3. Hipotesis memberikan arah kepada penelitian
Hipotesis memiliki tujuan khusus. Dengan demikian, hipotesis juga menentukan sifat-sifat data yang diperlukan guna menguji pernyataan tersebut. Secara sangat sederhana, hipotesis menunjukkan kepada peneliti apa yang harus dilakukan. Fakta-fakta yang harus dipilih dan diamati adalah fakta yang ada hubungannya dengan pernyataan tertentu. Hipotesis menentukan relevansi fakta-fakta tersebut. Hipotesis dapat memberikan dasar bagi pemilihan sampel serta prosedur penelitian yang harus dipakai. Hipotesis juga dapat menunjukkan analisis statistik yang diperlukan agar ruang lingkup studi tersebut tetap terbatas, dengan mencegahnya menjadi terlalu sarat.

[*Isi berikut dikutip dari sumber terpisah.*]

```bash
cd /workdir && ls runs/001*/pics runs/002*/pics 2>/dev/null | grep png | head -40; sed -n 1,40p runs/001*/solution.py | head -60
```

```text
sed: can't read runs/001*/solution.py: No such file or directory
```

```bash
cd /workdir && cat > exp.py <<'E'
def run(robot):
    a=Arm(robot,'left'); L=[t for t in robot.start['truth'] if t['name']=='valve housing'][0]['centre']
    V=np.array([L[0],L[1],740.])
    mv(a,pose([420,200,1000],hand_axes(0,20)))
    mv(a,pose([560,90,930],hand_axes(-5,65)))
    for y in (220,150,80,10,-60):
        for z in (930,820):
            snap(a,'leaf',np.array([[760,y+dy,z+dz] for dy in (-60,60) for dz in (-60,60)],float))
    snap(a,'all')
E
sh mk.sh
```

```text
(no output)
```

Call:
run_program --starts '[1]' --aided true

Sebagai contoh, hipotesis tentang latihan prasekolah anak kelas satu yang mengalami hambatan kultural. Hipotesis tersebut menunjukkan metode penelitian yang diperlukan serta sampel yang harus dipakai. Hipotesis tersebut bahkan menuntun peneliti kepada tes statistik yang mungkin diperlukan untuk menganalisis data. Berdasar pernyataan hipotesis tersebut, jelas bahwa peneliti harus melakukan eksperimen yang membandingkan hasil belajar di kelas satu dari sampel siswa yang mengalami hambatan kultural dan telah mengalami program prasekolah dengan sekelompok anak serupa yang tidak mengalami program prasekolah. Setiap perbedaan hasil belajar rata-rata kedua kelompok tersebut dapat dianalisis dengan tes atau teknik analisis variansi, agar dapat diketahui signifikansinya menurut statistik.
4. Hipotesis memberikan kerangka untuk melaporkan kesimpulan penyelidikan
Hipotesis akan sangat memudahkan peneliti jika ia mengambil setiap hipotesis secara terpisah dan menyatakan kesimpulan yang relevan dengan hipotesis tersebut. Artinya, peneliti dapat menyusun bagian laporan tertulis di seputar jawaban-jawaban terhadap hipotesis semula, sehingga membuat penyajian tersebut lebih berarti dan mudah dibaca.
Mungkin terdapat suatu pertanyaan, apakah semua penelitian harus berhipotesis? Terkait dengan pertanyaan tersebut, untuk memberikan jawabannya, Arikunto (2007, hlm. 71) menjelaskan terdapat dua alternatif jawaban. Pendapat pertama menyatakan, semua penelitian pasti berhipotesis. Semua peneliti diharapkan menentukan jawaban sementara, yang akan diuji berdasarkan data diperoleh. Hipotesis harus ada karena jawaban penelitian juga harus ada, dan butir-butirnya sudah disebut dalam problematika maupun tujuan penelitian. Pendapat kedua mengatakan, hipotesis hanya dibuat jika yang dipermasalahkan menunjukkan hubungan antara dua variabel atau lebih. Jawaban untuk satu variabel yang sifatnya deskriptif, tidak perlu dihipotesiskan. Penelitian eksploratif yang jawabannya masih dicari dan sukar diduga, tentu sukar ditebak apa saja, atau bahkan tidak mungkin dihipotesiskan.
Berdasarkan pendapat kedua ini maka mungkin sekali di dalam sebuah penelitian, banyaknya hipotesis tidak sama dengan banyaknya problematika dan tujuan penelitian. Mungkin problematika unsur 1 dan 2 yang sifatnya deskriptif tidak diikuti dengan hipotesis, tetapi problematika nomor 3 dihipotesiskan.

Referensi
Arikunto, S. (2007). Prosedur Penelitian Suatu Pendekatan Praktik. Jakarta: Rineka Aksara.
Furchan, A. (2004). Pengantar Penelitian dalam Pendidikan. Yogyakarta: Pustaka Belajar.
Margono (2004). Metodologi Penelitian Pendidikan. Jakarta: Rineka Cipta.
Nazir, M. (2005). Metode Penelitian. Jakarta: Ghalia Indonesia.